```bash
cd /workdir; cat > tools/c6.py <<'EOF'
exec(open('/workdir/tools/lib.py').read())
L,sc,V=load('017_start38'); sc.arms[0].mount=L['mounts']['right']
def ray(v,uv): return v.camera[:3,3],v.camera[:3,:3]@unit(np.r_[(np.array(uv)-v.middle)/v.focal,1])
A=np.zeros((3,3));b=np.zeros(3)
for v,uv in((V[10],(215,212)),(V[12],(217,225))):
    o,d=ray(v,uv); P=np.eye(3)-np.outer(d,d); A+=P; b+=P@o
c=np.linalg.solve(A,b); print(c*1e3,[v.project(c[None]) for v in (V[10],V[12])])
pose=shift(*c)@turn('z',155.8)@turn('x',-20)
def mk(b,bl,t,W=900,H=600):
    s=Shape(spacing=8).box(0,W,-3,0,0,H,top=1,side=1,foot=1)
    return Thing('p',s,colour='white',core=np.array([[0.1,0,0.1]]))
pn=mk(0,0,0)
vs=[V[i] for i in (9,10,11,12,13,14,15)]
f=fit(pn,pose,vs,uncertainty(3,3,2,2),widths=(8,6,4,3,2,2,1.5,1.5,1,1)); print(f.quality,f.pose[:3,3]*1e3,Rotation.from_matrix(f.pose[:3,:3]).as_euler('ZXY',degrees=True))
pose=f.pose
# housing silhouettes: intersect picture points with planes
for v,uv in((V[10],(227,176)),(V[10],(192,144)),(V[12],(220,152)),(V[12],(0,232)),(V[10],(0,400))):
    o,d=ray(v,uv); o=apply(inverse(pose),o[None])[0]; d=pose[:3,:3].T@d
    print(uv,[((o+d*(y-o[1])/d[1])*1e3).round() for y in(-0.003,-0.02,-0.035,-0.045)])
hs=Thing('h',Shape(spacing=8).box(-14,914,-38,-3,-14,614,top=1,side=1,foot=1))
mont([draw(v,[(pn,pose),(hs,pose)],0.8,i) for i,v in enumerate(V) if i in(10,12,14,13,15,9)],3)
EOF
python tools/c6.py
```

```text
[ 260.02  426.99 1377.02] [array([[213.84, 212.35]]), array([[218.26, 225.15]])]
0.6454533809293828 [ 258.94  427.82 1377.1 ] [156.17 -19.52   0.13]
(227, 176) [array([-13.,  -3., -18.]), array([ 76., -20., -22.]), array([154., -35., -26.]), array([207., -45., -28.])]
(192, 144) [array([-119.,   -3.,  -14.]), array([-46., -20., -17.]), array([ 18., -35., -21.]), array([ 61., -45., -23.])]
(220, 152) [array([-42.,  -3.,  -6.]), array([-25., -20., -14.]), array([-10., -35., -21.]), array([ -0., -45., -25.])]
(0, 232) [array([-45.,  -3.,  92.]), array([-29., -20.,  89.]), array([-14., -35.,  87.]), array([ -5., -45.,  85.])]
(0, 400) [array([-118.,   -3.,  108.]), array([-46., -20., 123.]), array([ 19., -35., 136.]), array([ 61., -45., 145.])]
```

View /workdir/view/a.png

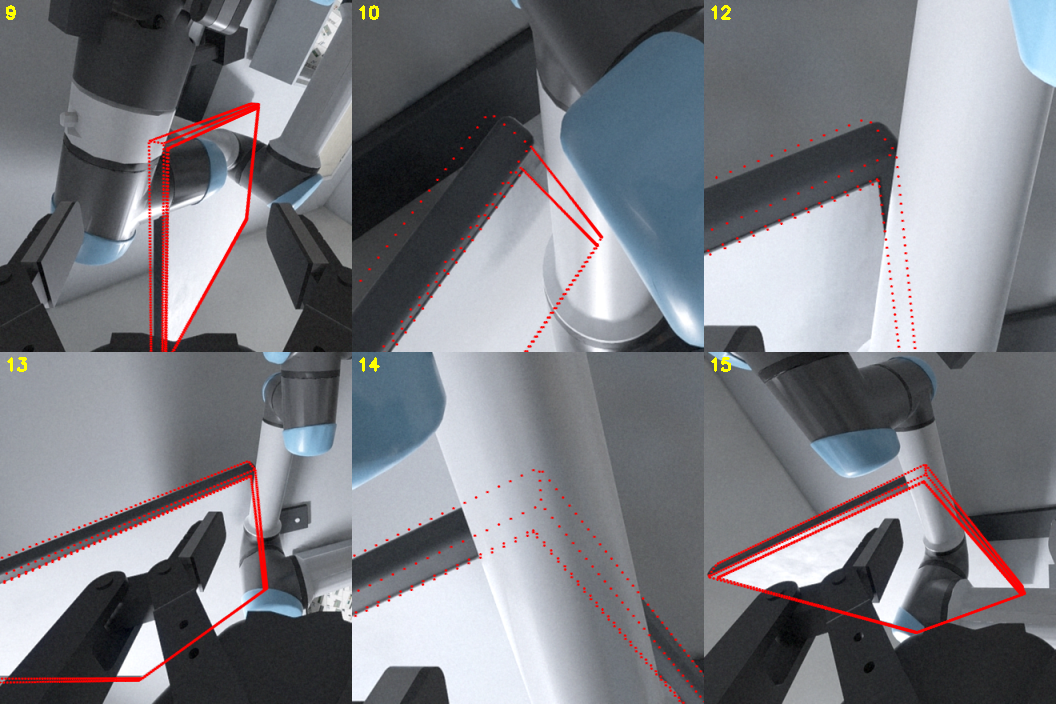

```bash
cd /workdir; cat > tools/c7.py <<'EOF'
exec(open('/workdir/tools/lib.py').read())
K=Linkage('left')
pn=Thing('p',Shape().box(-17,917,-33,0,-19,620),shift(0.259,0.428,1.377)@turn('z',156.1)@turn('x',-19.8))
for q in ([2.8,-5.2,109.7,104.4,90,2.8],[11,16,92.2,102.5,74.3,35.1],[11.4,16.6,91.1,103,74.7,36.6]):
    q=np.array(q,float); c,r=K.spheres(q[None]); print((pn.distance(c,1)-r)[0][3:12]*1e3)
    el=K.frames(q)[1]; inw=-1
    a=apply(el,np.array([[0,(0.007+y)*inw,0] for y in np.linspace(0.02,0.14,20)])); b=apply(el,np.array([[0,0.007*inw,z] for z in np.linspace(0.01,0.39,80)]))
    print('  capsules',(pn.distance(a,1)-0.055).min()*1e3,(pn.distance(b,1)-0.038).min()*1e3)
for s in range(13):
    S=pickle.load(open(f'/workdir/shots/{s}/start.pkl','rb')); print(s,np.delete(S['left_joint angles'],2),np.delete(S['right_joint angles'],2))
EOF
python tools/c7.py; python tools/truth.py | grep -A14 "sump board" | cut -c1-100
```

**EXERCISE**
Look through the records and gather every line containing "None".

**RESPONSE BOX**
c=np.linalg.solve(A,b); print(c*1e3,[v.project(c[None]) for v in (V[10],V[12])])
    o,d=ray(v,uv); o=apply(inverse(pose),o[None])[0]; d=pose[:3,:3].T@d
    q=np.array(q,float); c,r=K.spheres(q[None]); print((pn.distance(c,1)-r)[0][3:12]*1e3)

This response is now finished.